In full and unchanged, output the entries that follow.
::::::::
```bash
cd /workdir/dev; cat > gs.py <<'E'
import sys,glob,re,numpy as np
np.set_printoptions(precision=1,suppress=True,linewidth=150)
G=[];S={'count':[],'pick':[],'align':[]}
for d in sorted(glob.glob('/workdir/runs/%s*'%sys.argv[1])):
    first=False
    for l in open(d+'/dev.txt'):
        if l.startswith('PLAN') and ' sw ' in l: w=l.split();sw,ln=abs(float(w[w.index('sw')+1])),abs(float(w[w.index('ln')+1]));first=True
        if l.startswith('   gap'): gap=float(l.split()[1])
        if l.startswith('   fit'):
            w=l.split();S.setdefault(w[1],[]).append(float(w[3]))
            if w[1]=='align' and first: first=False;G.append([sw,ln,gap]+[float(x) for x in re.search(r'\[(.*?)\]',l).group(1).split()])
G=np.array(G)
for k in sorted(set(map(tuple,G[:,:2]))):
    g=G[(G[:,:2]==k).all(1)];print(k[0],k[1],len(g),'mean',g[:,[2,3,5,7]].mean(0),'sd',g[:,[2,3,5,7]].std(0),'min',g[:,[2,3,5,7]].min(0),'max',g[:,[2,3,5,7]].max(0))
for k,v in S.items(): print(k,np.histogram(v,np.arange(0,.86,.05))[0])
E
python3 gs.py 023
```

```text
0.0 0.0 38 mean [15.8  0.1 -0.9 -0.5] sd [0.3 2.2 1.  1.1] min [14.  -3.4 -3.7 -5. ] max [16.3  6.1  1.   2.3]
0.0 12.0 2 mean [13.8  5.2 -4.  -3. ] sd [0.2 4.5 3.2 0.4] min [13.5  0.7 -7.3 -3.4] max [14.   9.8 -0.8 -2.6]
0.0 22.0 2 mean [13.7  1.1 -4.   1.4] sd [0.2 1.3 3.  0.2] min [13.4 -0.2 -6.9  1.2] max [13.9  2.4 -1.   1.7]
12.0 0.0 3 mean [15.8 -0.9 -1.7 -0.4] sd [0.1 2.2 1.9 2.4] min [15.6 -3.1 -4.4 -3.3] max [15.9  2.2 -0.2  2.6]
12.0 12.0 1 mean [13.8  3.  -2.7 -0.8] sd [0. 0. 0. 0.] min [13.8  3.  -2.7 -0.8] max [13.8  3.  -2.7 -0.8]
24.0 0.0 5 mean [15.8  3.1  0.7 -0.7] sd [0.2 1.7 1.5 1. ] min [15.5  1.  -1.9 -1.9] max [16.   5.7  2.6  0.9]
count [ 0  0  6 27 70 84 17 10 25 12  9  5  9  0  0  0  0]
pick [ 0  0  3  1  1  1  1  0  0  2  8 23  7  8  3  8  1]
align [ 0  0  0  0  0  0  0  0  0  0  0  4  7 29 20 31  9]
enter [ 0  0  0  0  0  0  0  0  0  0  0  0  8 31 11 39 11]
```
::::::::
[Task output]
```bash
cd /workdir/dev; cat > gs.py <<'E'
import sys,glob,re,numpy as np
np.set_printoptions(precision=1,suppress=True,linewidth=150)
G=[];S={'count':[],'pick':[],'align':[]}
for d in sorted(glob.glob('/workdir/runs/%s*'%sys.argv[1])):
    first=False
    for l in open(d+'/dev.txt'):
        if l.startswith('PLAN') and ' sw ' in l: w=l.split();sw,ln=abs(float(w[w.index('sw')+1])),abs(float(w[w.index('ln')+1]));first=True
        if l.startswith('   gap'): gap=float(l.split()[1])
        if l.startswith('   fit'):
            w=l.split();S.setdefault(w[1],[]).append(float(w[3]))
            if w[1]=='align' and first: first=False;G.append([sw,ln,gap]+[float(x) for x in re.search(r'\[(.*?)\]',l).group(1).split()])
G=np.array(G)
for k in sorted(set(map(tuple,G[:,:2]))):
    g=G[(G[:,:2]==k).all(1)];print(k[0],k[1],len(g),'mean',g[:,[2,3,5,7]].mean(0),'sd',g[:,[2,3,5,7]].std(0),'min',g[:,[2,3,5,7]].min(0),'max',g[:,[2,3,5,7]].max(0))
for k,v in S.items(): print(k,np.histogram(v,np.arange(0,.86,.05))[0])
E
python3 gs.py 023
```

```text
0.0 0.0 38 mean [15.8  0.1 -0.9 -0.5] sd [0.3 2.2 1.  1.1] min [14.  -3.4 -3.7 -5. ] max [16.3  6.1  1.   2.3]
0.0 12.0 2 mean [13.8  5.2 -4.  -3. ] sd [0.2 4.5 3.2 0.4] min [13.5  0.7 -7.3 -3.4] max [14.   9.8 -0.8 -2.6]
0.0 22.0 2 mean [13.7  1.1 -4.   1.4] sd [0.2 1.3 3.  0.2] min [13.4 -0.2 -6.9  1.2] max [13.9  2.4 -1.   1.7]
12.0 0.0 3 mean [15.8 -0.9 -1.7 -0.4] sd [0.1 2.2 1.9 2.4] min [15.6 -3.1 -4.4 -3.3] max [15.9  2.2 -0.2  2.6]
12.0 12.0 1 mean [13.8  3.  -2.7 -0.8] sd [0. 0. 0. 0.] min [13.8  3.  -2.7 -0.8] max [13.8  3.  -2.7 -0.8]
24.0 0.0 5 mean [15.8  3.1  0.7 -0.7] sd [0.2 1.7 1.5 1. ] min [15.5  1.  -1.9 -1.9] max [16.   5.7  2.6  0.9]
count [ 0  0  6 27 70 84 17 10 25 12  9  5  9  0  0  0  0]
pick [ 0  0  3  1  1  1  1  0  0  2  8 23  7  8  3  8  1]
align [ 0  0  0  0  0  0  0  0  0  0  0  4  7 29 20 31  9]
enter [ 0  0  0  0  0  0  0  0  0  0  0  0  8 31 11 39 11]
```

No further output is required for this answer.